2. Requires [gfortran](https://gcc.gnu.org/wiki/GFortranBinariesWindows) libraries.
3. Download pyEDM: `git clone https://github.com/SugiharaLab/pyEDM`
4. Build cppEDM library: `cd pyEDM\cppEDM\src; make`
5. Adjust paths to find gfortran and openblas libraries (pyEDM/pyEDM/etc/windows/libopenblas.a). You may need to rename libEDM.a to EDM.lib, and openblas.a to openblas.lib.
6. Build and install package in `pyEDM\`: `python -m pip install . --user --trusted-host pypi.org`

---
## Usage
Example usage at the python prompt:
```python
>>> import pyEDM
>>> pyEDM.Examples()
```

---
### References
Sugihara G. and May R. 1990.  Nonlinear forecasting as a way of distinguishing 
chaos from measurement error in time series. Nature, 344:734–741.
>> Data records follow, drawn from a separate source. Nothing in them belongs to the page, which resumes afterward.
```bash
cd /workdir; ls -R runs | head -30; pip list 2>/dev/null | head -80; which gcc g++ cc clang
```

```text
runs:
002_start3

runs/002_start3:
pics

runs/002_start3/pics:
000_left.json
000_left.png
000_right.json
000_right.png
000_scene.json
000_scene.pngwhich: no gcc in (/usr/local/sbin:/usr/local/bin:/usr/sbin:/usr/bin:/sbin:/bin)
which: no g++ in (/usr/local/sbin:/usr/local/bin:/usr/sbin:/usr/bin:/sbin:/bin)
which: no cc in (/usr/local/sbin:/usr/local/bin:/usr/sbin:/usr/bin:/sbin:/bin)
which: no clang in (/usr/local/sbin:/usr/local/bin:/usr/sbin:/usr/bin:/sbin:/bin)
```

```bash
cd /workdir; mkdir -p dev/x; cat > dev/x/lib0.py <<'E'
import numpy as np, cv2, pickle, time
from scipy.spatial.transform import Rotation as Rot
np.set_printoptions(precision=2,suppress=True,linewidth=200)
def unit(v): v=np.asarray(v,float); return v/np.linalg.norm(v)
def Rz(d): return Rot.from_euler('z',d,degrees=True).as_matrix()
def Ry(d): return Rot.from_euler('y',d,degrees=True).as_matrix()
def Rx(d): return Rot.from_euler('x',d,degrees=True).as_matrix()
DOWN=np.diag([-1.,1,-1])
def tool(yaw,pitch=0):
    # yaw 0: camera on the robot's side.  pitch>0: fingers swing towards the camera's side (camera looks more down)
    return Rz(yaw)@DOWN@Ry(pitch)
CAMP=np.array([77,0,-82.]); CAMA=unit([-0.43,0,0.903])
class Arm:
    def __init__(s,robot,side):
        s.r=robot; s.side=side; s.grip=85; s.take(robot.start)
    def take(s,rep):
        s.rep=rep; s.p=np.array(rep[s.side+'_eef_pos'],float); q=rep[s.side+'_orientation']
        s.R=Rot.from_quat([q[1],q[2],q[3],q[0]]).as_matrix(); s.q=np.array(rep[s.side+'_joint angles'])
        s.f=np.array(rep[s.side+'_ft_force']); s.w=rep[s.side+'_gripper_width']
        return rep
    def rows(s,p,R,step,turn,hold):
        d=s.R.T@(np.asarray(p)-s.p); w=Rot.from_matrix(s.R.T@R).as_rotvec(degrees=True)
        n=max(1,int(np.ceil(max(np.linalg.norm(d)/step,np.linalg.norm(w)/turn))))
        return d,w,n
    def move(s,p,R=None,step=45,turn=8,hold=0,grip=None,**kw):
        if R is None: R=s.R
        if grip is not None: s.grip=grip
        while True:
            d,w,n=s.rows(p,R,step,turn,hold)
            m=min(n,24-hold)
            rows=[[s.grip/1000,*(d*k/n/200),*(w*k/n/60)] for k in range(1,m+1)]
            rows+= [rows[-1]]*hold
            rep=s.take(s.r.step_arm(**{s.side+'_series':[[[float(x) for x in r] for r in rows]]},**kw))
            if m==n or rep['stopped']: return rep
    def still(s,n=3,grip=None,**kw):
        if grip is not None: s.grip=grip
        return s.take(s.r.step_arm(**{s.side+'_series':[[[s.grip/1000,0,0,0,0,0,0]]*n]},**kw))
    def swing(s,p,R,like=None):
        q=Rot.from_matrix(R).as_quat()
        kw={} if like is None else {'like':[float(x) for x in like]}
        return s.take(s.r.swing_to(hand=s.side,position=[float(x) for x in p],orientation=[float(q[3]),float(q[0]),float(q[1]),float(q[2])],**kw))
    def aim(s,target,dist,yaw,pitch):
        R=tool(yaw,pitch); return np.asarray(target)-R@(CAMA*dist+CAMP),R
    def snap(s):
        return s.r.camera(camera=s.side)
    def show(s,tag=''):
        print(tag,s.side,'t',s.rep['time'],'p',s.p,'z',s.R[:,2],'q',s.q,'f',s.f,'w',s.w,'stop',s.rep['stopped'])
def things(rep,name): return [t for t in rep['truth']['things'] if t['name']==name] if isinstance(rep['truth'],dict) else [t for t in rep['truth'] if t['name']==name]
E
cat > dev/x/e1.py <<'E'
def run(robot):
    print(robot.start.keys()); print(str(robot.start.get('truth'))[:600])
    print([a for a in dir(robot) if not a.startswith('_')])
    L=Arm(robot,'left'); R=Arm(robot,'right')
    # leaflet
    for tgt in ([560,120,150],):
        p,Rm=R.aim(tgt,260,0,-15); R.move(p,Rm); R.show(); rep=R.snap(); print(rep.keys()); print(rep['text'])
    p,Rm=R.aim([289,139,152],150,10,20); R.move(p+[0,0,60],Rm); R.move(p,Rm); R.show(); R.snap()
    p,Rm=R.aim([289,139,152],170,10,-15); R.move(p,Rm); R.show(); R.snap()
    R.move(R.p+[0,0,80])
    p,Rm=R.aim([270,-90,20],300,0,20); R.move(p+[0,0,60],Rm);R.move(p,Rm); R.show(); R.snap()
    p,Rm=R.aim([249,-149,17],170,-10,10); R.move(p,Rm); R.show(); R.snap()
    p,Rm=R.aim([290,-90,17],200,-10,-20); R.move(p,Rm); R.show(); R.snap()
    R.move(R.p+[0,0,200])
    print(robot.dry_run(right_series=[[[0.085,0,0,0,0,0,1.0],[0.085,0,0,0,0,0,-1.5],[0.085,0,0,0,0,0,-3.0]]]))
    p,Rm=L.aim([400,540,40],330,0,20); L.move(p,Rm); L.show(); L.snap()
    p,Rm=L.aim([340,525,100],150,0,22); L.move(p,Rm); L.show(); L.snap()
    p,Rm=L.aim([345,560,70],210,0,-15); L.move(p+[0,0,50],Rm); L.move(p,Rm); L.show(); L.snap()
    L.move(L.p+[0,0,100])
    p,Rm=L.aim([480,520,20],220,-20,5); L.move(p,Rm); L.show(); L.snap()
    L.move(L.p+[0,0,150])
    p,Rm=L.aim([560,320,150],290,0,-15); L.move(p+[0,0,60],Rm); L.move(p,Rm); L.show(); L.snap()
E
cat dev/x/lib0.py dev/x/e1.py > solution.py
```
Sugihara G. 1994. Nonlinear forecasting for the classification of natural 
time series. Philosophical Transactions: Physical Sciences and 
Engineering, 348 (1688) : 477–495.

Dixon, P. A., M. Milicich, and G. Sugihara, 1999. Episodic fluctuations in larval supply. Science 283:1528–1530.

Sugihara G., May R., Ye H., Hsieh C., Deyle E., Fogarty M., Munch S., 2012.
Detecting Causality in Complex Ecosystems. Science 338:496-500.

Ye H., and G. Sugihara, 2016. Information leverage in interconnected 
ecosystems: Overcoming the curse of dimensionality. Science 353:922–925.